When Flagg's portrait was about completed, Mrs. Clemens and Mrs. Crane
came to the studio to look at it. Mrs. Clemens complained only that the
necktie was crooked.
"But it's always crooked," said Flagg, "and I have a great fancy for the
line it makes."
She straightened it on Clemens himself, but it immediately became
crooked again. Clemens said:
"If you were to make that necktie straight people would say; 'Good
portrait, but there is something the matter with it. I don't know where
it is.'"
The tie was left unchanged.
CLXXIV. THE MACHINE
The reader may have realized that by the beginning of 1891 Mark Twain's
finances were in a critical condition. The publishing business had
managed to weather along. It was still profitable, and could have been
made much more so if the capital necessary to its growth had not been
continuously and relentlessly absorbed by that gigantic vampire of
inventions--that remorseless Frankenstein monster--the machine.
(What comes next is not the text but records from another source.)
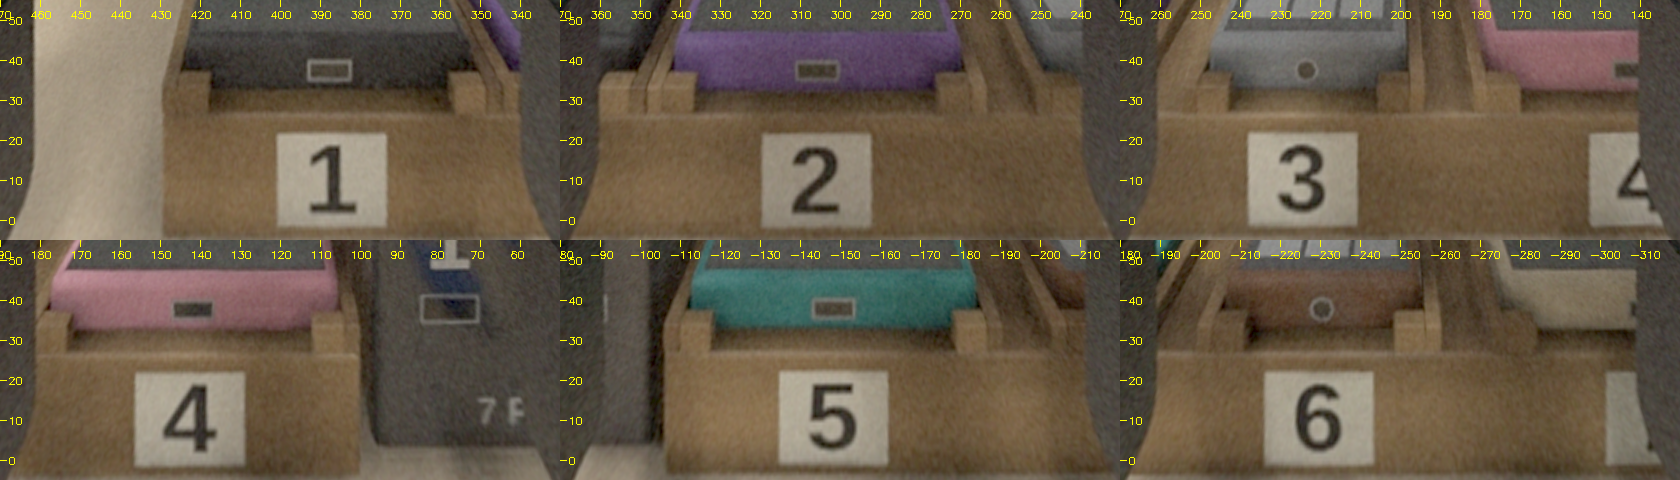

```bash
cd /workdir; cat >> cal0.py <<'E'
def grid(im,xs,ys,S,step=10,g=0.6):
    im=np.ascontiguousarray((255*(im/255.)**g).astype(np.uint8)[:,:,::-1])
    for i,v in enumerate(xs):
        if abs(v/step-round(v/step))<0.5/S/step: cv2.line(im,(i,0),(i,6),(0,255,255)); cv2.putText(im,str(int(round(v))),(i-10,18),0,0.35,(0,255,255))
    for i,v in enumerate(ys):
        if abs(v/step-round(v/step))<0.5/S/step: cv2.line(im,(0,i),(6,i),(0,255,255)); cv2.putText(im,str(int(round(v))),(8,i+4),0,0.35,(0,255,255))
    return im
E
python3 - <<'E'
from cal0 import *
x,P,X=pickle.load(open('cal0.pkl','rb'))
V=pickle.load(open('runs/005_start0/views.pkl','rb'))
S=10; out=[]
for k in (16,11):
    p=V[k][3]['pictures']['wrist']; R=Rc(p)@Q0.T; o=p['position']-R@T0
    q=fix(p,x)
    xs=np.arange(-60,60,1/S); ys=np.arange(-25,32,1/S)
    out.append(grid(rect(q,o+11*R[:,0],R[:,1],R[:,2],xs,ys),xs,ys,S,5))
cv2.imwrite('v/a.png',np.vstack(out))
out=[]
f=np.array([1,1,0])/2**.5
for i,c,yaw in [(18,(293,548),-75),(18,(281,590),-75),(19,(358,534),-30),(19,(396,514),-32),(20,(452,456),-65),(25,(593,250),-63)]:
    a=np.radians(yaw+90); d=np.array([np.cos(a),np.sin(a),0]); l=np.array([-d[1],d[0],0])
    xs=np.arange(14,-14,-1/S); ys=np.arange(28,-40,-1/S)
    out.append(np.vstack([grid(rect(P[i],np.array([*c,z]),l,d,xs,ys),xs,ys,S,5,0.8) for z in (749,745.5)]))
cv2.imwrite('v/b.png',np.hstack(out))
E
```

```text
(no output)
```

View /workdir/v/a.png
The beginning of this vast tragedy (for it was no less than that) dated
as far back as 1880, when Clemens one day had taken a minor and purely
speculative interest in patent rights, which was to do away with setting
type by hand. In some memoranda which he made more than ten years later,
when the catastrophe was still a little longer postponed, he gave some
account of the matter.
This episode has now spread itself over more than one-fifth of my
life, a considerable stretch of time, as I am now 55 years old.
Ten or eleven years ago Dwight Buell, a jeweler, called at our house
and was shown up to the billiard-room-which was my study; and the
game got more study than the other sciences. He wanted me to take
some stock in a type-setting machine. He said it was at the Colt's
Arms factory, and was about finished. I took $2,000 of the stock.